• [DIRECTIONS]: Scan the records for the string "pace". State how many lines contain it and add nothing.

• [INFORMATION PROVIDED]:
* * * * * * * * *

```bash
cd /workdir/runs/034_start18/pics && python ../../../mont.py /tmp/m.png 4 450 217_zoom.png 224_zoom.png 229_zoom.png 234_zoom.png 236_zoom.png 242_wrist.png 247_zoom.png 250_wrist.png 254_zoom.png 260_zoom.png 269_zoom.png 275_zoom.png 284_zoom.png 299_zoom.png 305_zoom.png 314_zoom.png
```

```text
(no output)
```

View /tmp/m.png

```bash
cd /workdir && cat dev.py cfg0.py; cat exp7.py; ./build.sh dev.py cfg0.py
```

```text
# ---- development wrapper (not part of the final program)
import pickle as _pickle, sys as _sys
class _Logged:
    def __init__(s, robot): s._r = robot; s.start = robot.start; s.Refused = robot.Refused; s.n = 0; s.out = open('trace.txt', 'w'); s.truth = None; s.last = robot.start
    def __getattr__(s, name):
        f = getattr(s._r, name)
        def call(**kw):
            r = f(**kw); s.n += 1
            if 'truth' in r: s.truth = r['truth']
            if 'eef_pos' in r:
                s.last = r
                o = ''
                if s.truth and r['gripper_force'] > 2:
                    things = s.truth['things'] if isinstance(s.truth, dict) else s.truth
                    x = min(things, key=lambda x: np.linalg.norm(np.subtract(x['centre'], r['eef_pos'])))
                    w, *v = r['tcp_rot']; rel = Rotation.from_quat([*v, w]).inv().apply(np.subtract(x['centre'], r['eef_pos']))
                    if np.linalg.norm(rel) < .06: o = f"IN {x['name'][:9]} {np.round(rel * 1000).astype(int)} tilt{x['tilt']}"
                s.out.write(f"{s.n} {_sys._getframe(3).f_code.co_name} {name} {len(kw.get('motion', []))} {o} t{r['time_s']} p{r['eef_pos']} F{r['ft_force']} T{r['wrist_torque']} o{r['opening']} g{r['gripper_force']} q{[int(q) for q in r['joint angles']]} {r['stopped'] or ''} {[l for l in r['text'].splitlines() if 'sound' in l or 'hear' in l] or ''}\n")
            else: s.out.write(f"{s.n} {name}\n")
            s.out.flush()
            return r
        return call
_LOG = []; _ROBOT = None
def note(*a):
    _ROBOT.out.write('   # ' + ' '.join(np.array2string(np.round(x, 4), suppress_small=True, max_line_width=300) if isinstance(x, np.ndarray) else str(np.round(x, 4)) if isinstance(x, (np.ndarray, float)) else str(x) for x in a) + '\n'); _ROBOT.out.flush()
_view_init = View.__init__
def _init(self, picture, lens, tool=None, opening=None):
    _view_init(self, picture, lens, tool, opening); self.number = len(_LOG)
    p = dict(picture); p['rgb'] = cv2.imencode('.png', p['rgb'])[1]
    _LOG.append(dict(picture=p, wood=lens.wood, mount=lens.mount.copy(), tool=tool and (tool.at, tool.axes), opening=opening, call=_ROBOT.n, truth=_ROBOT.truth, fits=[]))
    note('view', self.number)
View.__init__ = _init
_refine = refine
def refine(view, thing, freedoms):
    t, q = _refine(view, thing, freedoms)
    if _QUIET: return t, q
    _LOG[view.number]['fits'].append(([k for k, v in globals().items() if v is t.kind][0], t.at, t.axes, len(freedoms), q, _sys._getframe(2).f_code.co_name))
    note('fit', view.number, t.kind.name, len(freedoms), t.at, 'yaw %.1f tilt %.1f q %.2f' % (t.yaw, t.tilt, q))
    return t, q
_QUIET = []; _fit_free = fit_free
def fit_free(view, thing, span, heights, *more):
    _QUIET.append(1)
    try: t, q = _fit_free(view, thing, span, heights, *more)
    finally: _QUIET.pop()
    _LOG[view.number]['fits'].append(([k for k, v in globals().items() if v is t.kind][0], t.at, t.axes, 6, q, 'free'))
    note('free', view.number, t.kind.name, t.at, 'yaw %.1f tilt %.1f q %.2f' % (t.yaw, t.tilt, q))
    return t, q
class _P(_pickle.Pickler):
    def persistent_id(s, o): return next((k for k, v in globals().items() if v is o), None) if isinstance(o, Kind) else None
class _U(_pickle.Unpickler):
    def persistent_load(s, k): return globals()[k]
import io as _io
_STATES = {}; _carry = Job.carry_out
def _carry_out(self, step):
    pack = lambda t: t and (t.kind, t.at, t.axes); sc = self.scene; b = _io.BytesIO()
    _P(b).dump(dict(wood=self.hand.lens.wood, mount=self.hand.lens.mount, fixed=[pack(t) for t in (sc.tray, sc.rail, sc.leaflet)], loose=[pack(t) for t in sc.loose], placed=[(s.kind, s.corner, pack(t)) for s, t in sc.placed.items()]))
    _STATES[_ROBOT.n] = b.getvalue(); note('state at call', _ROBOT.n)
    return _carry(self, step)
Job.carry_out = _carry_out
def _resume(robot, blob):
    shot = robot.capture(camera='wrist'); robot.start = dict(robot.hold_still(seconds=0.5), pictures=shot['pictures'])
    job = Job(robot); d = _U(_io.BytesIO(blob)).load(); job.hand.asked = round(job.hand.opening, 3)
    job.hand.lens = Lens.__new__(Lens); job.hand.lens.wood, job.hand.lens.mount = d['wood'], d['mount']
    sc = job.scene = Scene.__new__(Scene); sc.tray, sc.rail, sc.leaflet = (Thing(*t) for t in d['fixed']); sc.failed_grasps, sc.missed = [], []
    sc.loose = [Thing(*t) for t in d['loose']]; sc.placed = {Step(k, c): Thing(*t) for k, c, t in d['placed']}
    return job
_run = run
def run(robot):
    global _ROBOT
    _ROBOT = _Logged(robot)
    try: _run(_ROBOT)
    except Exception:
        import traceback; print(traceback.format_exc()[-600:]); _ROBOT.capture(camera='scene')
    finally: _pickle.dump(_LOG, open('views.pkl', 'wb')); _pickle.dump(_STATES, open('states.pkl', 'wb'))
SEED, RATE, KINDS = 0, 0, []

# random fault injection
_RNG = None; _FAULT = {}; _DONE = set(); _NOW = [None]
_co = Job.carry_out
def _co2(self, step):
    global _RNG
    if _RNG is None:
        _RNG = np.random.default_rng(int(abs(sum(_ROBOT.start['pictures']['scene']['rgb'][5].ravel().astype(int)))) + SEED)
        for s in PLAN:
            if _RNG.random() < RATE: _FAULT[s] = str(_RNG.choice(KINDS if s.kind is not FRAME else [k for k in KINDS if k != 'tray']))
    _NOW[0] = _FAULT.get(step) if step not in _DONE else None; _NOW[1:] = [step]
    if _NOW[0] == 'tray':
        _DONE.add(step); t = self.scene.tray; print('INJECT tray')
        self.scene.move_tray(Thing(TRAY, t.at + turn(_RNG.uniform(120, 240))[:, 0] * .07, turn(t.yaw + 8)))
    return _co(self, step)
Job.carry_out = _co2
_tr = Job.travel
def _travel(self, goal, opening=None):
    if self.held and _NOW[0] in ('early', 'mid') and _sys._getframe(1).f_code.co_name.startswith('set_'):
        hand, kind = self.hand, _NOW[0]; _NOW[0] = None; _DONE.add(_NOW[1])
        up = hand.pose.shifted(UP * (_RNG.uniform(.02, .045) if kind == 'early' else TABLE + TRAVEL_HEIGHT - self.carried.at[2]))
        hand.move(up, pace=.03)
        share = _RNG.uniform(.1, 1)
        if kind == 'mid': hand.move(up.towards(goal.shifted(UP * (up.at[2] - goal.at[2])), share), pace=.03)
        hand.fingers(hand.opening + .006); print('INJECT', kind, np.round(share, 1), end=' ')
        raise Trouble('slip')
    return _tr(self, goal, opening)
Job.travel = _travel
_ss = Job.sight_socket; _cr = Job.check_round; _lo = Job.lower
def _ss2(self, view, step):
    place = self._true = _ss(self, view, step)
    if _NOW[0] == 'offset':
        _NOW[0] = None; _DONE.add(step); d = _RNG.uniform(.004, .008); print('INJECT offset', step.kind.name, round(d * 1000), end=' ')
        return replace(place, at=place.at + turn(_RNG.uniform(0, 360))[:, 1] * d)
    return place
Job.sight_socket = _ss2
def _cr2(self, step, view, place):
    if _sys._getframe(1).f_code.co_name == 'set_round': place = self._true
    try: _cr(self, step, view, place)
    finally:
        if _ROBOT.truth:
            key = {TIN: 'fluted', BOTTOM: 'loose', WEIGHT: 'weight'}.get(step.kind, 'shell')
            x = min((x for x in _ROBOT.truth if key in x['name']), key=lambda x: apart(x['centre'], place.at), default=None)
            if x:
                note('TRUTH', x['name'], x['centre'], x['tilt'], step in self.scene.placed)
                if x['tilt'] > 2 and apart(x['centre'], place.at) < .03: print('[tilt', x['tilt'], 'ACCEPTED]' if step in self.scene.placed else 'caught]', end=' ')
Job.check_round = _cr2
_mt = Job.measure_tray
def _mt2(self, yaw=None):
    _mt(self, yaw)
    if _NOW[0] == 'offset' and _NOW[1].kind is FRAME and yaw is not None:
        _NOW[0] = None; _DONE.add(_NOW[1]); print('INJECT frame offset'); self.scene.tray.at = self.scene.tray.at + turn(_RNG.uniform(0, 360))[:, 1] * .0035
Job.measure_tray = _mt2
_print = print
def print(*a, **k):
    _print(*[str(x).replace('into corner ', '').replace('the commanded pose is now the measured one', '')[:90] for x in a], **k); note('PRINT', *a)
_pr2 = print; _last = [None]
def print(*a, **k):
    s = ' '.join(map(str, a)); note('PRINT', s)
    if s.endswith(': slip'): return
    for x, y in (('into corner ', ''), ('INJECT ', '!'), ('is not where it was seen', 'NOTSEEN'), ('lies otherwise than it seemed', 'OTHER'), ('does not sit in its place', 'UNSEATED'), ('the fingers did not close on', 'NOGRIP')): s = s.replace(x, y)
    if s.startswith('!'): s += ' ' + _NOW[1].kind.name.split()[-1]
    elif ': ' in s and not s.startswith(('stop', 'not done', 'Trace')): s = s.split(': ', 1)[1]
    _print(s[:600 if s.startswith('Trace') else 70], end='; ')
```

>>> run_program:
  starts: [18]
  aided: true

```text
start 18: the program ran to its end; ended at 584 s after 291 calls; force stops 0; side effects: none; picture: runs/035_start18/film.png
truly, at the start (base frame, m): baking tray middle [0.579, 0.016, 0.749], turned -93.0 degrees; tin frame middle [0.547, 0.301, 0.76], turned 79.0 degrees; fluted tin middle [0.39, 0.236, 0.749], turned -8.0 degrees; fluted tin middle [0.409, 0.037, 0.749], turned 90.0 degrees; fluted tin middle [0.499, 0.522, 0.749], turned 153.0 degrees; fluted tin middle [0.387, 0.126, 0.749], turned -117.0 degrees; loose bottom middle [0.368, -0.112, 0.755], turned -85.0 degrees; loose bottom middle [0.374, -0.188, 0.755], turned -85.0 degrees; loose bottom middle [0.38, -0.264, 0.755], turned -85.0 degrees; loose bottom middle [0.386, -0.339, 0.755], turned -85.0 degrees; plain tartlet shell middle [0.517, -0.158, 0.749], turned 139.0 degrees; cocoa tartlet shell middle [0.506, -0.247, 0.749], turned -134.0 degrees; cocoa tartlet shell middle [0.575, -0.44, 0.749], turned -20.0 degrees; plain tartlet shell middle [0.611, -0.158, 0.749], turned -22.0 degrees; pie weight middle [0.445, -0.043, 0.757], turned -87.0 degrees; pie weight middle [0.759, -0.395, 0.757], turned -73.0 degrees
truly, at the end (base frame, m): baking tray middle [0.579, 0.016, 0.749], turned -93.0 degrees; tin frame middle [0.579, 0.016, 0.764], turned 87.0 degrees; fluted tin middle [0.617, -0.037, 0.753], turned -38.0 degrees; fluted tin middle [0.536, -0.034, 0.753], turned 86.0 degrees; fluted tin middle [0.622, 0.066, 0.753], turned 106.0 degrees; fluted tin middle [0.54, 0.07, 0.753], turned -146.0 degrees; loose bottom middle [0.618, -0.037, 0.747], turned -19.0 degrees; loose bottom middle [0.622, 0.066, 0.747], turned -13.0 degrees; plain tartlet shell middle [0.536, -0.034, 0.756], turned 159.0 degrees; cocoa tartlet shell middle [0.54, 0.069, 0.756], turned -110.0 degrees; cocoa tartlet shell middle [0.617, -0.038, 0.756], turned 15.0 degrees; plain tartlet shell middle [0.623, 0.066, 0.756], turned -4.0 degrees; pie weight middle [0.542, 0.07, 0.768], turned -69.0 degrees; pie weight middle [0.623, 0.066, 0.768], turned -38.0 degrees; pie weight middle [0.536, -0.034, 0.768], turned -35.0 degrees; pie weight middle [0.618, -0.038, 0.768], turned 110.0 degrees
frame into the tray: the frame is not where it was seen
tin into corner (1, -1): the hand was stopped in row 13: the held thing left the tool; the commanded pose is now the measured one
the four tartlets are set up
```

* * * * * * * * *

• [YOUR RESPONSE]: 2